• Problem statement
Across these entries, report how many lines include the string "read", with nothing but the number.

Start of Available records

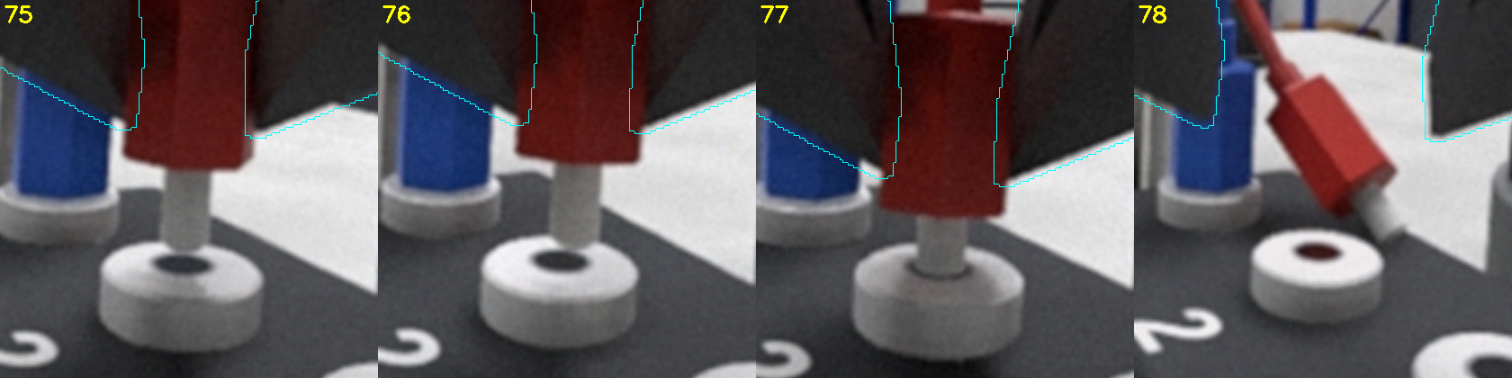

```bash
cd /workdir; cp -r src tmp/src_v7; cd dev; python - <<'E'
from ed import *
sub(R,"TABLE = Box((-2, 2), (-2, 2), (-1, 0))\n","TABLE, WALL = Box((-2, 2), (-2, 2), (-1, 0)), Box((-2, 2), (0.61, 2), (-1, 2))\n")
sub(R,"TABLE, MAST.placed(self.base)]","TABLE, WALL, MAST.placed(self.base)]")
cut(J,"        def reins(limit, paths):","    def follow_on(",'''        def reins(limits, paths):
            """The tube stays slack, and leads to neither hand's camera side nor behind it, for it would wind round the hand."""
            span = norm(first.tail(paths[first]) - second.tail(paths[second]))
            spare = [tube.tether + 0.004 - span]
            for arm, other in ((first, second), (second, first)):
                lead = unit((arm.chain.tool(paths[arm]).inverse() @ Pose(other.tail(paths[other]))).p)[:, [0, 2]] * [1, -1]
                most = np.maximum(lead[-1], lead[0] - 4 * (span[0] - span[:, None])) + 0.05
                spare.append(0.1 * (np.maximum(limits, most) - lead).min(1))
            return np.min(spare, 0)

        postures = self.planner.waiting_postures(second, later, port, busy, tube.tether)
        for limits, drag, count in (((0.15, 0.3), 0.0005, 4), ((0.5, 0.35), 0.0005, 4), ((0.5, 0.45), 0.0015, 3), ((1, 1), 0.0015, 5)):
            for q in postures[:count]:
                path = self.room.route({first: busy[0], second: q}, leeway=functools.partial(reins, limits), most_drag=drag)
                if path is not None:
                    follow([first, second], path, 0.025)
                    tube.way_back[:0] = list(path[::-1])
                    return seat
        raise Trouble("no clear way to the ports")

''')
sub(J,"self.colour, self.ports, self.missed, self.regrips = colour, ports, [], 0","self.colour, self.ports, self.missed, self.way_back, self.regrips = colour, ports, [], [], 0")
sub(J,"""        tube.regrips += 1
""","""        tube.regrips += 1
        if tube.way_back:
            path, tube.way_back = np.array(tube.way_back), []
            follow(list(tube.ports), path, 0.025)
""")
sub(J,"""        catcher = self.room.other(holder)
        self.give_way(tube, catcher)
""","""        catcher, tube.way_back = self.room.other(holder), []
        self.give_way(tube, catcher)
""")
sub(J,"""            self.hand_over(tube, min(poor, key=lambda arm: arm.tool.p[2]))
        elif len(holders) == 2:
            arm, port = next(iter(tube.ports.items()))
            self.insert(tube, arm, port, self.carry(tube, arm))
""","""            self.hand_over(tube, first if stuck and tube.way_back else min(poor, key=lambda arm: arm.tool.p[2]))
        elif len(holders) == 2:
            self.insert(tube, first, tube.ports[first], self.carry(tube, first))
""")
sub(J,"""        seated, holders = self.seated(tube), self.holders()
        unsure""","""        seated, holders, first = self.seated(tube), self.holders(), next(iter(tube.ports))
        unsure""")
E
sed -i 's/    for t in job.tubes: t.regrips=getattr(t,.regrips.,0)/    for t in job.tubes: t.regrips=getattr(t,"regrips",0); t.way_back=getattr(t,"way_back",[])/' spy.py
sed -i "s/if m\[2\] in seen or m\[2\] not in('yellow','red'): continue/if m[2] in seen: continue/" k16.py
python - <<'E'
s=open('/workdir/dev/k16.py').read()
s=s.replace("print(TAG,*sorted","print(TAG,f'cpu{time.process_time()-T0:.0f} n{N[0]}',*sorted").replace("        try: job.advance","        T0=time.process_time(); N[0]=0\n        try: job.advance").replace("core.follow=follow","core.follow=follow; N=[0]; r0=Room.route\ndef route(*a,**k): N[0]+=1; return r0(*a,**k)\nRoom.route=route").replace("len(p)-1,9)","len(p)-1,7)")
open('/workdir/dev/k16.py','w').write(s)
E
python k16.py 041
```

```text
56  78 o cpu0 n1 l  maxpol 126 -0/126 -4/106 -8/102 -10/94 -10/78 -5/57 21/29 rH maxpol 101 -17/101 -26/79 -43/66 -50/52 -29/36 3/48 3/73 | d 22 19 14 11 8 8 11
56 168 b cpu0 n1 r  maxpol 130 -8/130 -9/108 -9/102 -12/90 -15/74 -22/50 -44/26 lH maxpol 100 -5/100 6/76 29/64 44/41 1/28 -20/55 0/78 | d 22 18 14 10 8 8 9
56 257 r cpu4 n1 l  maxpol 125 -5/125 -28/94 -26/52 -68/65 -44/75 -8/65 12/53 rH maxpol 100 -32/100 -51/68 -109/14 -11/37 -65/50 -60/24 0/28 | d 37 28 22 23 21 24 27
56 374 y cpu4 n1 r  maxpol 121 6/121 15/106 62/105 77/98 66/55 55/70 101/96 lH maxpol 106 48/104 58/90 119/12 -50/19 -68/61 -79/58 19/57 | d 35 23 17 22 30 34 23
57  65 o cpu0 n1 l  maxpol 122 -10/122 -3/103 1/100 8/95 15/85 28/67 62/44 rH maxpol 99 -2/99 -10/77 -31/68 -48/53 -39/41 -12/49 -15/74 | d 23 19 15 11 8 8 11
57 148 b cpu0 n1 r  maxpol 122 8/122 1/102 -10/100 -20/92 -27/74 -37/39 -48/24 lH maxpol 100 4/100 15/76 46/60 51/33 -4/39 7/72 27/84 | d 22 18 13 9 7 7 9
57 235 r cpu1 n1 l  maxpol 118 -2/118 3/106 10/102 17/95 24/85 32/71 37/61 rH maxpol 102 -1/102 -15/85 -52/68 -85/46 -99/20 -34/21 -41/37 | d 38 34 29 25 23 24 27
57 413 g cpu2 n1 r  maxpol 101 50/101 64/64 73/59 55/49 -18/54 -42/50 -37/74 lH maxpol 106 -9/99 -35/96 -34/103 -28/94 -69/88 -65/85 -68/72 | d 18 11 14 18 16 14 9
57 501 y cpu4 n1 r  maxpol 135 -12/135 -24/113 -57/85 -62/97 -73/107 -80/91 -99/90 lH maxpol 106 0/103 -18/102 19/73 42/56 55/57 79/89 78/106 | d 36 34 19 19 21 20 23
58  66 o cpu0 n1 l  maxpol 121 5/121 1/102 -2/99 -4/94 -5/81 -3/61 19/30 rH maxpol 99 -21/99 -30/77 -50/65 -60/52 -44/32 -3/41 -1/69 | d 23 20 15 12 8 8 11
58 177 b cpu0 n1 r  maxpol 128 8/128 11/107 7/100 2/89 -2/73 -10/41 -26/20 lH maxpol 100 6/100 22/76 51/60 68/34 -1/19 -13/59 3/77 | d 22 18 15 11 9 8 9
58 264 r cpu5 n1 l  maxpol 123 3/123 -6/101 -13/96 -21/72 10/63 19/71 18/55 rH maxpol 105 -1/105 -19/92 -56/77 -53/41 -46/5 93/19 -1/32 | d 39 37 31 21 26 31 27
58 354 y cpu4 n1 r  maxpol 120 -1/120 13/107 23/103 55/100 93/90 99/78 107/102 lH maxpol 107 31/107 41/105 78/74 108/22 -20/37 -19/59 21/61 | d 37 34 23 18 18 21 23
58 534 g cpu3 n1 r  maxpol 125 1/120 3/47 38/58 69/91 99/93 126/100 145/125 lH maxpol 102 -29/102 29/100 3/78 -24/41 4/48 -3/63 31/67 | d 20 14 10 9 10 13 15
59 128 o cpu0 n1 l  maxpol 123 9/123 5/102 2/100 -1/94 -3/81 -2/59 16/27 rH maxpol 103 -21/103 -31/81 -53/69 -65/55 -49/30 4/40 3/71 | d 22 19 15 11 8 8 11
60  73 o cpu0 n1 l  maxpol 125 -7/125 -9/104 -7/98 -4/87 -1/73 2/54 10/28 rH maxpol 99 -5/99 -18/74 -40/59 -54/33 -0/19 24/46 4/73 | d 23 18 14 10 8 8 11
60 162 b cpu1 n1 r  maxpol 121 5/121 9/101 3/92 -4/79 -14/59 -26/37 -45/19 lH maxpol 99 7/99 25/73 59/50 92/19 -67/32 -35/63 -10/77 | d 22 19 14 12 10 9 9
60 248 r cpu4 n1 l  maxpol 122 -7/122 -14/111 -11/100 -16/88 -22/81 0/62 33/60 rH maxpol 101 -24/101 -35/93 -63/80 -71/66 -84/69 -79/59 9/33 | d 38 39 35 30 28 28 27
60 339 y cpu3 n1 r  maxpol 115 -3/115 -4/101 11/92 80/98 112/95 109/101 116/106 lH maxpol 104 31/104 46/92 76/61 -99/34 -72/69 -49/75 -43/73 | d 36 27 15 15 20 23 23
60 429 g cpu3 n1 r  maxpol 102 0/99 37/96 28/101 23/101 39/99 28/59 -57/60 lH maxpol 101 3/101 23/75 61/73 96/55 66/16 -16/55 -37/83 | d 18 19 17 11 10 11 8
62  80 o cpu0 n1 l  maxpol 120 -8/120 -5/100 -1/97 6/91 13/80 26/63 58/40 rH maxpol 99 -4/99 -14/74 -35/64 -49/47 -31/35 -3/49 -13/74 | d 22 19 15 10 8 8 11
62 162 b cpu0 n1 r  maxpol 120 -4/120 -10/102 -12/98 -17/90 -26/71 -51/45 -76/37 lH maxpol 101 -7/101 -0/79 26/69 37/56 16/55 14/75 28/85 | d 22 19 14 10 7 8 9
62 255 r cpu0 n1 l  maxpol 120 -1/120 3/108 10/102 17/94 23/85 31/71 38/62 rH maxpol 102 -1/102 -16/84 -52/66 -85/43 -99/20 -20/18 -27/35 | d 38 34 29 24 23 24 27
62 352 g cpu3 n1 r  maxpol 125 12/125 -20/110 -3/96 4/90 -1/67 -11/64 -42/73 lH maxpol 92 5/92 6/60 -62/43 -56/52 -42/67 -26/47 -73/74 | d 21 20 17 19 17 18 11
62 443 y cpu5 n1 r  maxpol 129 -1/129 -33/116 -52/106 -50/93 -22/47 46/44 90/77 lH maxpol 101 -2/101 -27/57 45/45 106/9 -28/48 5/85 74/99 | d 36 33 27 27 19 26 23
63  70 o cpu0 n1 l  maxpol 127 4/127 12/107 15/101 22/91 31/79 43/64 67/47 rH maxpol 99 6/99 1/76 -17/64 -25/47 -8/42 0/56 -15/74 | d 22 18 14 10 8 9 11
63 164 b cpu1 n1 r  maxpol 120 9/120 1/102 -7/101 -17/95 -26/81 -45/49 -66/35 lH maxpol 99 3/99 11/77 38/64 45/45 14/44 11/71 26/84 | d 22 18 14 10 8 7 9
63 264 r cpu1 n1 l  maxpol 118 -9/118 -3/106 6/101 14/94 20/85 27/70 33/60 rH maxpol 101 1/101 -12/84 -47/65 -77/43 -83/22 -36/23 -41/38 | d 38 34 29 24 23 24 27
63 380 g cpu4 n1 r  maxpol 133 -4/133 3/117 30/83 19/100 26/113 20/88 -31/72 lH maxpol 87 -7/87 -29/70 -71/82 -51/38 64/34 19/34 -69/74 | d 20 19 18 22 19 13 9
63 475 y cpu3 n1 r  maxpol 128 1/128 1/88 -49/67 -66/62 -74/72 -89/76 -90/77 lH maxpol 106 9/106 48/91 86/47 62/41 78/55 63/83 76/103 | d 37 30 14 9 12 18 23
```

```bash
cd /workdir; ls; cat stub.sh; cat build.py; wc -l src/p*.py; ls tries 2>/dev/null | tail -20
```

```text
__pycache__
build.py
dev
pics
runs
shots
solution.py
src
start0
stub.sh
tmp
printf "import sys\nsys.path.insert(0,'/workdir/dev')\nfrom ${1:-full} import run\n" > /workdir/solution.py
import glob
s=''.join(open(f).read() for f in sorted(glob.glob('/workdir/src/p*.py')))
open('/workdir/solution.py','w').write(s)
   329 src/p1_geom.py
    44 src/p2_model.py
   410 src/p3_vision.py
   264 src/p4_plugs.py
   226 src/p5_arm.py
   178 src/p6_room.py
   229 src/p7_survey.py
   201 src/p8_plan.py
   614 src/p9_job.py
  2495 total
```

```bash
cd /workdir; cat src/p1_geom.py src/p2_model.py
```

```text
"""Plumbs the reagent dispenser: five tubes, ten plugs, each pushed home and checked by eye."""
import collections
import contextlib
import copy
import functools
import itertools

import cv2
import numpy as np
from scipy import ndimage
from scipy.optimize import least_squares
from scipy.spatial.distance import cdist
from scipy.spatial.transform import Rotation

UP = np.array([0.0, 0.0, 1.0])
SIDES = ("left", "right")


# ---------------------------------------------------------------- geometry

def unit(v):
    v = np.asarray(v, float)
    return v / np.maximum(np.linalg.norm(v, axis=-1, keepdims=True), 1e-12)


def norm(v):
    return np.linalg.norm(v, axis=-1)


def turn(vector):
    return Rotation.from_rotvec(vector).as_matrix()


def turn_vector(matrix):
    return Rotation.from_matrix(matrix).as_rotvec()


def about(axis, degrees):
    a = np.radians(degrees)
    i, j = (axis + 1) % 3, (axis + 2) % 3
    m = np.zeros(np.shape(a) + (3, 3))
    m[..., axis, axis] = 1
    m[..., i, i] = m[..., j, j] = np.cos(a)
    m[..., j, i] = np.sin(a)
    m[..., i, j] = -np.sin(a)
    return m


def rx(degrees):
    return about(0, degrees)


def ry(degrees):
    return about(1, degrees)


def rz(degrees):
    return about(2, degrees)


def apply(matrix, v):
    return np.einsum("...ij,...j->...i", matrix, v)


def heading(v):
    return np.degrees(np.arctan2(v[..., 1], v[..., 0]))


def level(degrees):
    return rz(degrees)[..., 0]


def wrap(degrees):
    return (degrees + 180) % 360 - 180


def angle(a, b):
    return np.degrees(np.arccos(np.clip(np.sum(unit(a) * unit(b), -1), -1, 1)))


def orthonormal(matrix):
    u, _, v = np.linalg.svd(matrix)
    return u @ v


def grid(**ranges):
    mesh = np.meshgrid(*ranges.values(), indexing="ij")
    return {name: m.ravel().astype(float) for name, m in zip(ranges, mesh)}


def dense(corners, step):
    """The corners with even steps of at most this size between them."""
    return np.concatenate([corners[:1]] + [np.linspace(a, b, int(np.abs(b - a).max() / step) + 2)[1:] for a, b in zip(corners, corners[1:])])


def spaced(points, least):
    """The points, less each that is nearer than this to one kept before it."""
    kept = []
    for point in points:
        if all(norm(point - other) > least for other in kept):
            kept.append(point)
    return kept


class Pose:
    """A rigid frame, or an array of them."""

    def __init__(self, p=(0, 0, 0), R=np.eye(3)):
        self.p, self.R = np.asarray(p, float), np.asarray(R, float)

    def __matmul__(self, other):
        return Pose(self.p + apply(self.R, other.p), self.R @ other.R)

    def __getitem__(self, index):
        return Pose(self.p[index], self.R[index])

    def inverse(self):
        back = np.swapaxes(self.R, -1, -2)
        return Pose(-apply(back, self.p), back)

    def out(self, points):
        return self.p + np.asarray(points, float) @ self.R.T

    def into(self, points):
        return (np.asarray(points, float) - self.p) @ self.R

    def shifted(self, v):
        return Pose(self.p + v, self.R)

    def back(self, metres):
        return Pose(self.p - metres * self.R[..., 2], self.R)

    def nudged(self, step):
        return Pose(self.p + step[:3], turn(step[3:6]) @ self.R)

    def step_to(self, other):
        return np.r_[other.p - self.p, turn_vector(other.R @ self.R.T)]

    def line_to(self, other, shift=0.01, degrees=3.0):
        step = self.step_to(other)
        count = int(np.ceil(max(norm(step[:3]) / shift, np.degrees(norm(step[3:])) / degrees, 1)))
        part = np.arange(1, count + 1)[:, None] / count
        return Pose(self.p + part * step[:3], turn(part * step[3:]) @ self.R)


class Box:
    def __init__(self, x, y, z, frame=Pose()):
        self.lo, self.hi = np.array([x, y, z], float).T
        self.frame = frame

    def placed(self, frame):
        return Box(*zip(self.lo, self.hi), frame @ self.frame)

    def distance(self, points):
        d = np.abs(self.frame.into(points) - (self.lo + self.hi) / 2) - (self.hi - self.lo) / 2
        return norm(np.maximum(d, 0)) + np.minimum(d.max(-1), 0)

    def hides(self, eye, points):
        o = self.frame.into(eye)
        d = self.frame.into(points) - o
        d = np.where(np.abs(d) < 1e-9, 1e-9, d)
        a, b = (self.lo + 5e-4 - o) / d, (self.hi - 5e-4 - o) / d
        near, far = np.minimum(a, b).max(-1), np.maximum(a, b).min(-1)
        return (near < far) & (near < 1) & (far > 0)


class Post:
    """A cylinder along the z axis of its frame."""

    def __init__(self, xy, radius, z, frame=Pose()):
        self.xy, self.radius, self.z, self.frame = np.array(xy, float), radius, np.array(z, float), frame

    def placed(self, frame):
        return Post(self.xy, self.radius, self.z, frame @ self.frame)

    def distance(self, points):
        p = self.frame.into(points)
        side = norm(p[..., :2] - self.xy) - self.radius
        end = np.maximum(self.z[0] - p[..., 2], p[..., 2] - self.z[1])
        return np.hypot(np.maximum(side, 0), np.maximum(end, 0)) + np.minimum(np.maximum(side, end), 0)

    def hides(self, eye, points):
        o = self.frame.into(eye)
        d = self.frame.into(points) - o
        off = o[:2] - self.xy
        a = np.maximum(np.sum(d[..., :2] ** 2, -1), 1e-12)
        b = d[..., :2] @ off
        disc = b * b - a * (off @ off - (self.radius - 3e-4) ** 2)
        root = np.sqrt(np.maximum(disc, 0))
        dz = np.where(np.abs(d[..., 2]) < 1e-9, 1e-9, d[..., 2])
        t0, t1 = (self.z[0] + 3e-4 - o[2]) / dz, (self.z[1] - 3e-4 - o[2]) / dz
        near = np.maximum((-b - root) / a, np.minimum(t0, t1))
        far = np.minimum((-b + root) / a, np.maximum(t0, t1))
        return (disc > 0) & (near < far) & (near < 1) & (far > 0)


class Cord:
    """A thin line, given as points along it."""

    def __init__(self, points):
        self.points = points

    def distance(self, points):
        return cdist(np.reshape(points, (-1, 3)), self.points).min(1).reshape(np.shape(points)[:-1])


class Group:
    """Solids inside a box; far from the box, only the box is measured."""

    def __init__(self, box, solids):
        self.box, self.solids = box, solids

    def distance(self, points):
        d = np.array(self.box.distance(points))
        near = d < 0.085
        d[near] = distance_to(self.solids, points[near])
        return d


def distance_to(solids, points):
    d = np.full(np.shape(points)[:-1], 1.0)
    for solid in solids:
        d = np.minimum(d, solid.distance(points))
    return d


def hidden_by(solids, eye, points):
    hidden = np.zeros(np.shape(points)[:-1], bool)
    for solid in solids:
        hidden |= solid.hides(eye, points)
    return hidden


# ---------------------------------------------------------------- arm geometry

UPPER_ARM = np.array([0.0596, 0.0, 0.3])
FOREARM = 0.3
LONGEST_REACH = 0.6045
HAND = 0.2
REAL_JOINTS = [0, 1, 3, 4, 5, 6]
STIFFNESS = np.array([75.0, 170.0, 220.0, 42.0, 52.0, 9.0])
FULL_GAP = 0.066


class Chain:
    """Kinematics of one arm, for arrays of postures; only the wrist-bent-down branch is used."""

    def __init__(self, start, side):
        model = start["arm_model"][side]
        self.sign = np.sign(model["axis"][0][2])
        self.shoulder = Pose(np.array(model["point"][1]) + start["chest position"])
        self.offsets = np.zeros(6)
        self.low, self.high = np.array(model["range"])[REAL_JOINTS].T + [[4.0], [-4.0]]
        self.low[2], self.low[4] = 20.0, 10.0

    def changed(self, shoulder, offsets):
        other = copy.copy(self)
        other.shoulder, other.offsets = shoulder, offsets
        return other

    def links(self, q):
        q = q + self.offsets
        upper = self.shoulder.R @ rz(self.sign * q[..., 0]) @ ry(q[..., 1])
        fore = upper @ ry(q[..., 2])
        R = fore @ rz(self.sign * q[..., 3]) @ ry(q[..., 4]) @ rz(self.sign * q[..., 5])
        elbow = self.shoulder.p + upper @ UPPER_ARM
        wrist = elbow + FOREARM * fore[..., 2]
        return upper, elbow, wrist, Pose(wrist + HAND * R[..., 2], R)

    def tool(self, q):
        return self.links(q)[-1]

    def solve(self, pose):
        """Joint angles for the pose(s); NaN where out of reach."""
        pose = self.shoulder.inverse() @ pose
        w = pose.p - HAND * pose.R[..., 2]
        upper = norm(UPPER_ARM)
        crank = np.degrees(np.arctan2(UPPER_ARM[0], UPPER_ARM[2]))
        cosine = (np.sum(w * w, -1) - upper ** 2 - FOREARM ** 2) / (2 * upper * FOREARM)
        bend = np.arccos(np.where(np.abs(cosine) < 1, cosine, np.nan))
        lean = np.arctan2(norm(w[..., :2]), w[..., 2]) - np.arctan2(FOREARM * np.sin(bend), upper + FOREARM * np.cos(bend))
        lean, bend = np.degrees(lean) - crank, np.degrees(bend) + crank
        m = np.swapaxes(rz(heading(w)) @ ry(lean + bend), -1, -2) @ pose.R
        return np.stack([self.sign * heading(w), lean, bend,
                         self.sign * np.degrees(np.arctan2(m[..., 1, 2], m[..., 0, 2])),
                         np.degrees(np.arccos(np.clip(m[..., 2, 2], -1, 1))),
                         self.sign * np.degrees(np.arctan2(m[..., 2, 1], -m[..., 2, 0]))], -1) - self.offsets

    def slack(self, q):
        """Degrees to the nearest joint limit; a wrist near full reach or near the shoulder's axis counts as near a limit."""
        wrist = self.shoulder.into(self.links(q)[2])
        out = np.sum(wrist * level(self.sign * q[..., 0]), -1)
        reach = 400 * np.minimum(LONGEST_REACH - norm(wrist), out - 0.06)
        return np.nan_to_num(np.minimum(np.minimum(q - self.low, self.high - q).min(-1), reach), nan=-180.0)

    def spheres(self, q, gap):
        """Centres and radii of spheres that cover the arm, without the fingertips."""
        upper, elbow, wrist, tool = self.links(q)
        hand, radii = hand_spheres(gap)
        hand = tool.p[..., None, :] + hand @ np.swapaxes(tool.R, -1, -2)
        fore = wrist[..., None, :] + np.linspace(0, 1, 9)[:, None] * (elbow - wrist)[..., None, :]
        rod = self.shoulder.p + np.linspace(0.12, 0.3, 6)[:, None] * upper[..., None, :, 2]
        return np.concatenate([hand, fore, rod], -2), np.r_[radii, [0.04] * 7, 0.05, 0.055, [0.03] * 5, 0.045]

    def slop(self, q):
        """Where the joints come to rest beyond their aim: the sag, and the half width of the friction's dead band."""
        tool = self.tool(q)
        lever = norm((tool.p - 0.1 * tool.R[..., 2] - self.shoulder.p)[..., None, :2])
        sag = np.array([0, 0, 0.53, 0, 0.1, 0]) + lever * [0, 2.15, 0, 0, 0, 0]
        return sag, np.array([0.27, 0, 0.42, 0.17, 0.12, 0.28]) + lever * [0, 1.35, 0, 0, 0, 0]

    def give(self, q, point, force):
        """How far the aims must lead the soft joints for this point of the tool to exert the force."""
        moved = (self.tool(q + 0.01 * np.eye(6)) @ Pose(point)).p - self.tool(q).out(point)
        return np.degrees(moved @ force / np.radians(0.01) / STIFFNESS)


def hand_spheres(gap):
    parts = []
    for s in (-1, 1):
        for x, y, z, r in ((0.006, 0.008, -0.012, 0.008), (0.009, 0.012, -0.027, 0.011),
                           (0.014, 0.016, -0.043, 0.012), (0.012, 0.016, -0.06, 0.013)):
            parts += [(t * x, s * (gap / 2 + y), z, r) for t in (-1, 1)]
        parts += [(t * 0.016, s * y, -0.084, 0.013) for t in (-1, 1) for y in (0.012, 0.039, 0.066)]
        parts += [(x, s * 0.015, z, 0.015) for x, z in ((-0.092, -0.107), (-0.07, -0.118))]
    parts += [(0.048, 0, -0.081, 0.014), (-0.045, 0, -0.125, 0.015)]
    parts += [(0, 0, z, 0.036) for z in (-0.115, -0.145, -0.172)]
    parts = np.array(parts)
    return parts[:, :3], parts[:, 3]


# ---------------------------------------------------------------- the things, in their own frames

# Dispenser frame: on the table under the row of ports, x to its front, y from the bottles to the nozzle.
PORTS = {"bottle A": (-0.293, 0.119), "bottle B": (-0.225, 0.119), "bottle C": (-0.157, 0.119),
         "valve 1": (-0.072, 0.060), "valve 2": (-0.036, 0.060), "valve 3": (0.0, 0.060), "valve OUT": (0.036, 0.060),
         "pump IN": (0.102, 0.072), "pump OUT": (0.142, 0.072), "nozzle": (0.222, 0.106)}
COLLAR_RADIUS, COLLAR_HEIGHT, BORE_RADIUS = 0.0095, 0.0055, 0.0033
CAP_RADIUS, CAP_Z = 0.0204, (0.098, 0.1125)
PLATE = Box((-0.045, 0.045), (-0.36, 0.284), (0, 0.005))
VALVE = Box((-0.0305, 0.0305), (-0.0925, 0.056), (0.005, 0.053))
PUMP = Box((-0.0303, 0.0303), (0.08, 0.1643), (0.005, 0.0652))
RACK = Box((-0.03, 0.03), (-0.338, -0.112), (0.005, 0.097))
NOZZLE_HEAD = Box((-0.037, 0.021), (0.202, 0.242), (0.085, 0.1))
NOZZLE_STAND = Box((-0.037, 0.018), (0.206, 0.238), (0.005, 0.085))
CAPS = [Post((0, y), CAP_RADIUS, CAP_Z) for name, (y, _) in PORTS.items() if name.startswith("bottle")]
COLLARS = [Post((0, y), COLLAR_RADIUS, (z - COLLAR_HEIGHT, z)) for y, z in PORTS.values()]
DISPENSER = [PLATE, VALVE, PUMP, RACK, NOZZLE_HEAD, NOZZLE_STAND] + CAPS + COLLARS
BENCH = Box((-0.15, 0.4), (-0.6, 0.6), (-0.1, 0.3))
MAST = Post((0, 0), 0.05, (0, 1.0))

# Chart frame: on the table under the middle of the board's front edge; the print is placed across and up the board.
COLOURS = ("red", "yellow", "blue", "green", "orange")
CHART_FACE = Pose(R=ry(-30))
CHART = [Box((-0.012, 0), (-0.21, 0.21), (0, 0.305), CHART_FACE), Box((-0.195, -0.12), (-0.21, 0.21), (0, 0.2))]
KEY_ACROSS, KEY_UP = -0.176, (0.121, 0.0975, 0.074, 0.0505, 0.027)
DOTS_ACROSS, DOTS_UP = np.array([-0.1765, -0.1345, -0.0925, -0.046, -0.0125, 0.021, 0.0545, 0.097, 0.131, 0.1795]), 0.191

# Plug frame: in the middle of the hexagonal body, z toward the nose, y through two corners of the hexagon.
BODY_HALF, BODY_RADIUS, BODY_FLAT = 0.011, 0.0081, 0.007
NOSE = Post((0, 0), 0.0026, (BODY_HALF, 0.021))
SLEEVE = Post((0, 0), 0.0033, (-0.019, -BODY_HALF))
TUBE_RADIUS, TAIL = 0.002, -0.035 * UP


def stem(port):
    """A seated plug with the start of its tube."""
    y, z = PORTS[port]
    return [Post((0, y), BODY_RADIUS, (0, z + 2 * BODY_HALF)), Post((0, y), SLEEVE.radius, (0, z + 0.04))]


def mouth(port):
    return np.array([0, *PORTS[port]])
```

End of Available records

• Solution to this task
2